The Fed is the check processor of choice for thousands of community banks. Last year, it handled nearly 16.6 billion checks, generating revenue of almost $637 million.
Under the Monetary Control Act of 1980, the Fed is required to set its processing fees at levels consistent with those of competitors.
The amendment, tucked into the Senate version of the historic financial modernization bill, would require the Fed to cover its costs each year with revenue generated that year. (It currently can spread costs over several years.) The bill would also force the Fed to "unbundle" its prices so that competitors can better understand what the Fed charges for individual services.
The House version of financial reform would require the General Accounting Office to study the Fed's role as both regulator and provider of payment services.
Community banks have a powerful ally in Mr. Greenspan. In a letter last month to House Banking Committee Chairman Jim Leach, R-Iowa, the Fed chief called the provisions "ill-advised."

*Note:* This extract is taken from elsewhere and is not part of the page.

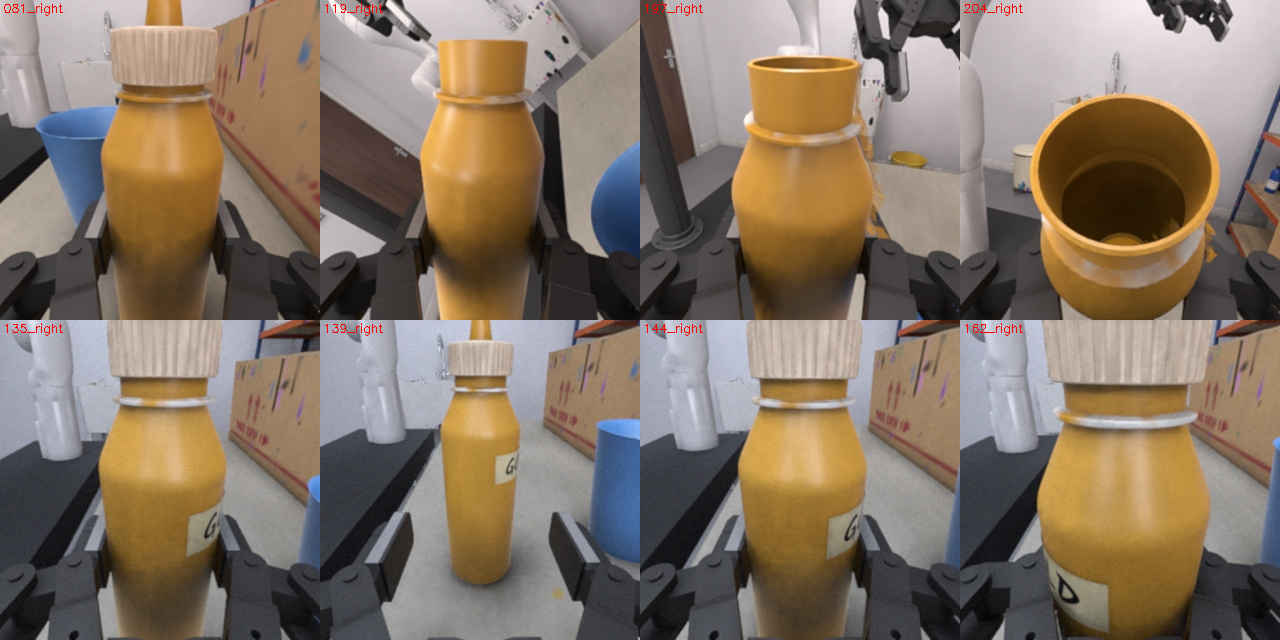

"These requirements would increase the cost and reduce the attractiveness of the Reserve Bank financial services to the thousands of depository institutions and their customers," he wrote.
Mr. Brown of the Vorys, Sater, Seymour & Pease law firm disagreed. "They have never produced on iota of evidence that prices would, in fact, increase," he said.
Community bankers are keeping a close eye on the battle.
David E. Hayes, president of $131 million-asset Security Bank in Dyersburg, Tenn., said that though he sees little difference in rates charged by the Fed or his correspondent bank he believes the Fed's sheer presence as a check processor helps keep prices competitive.
"If we didn't have the Federal Reserve," he said, "we'd have a situation whereby (private-sector companies) would charge whatever they can get."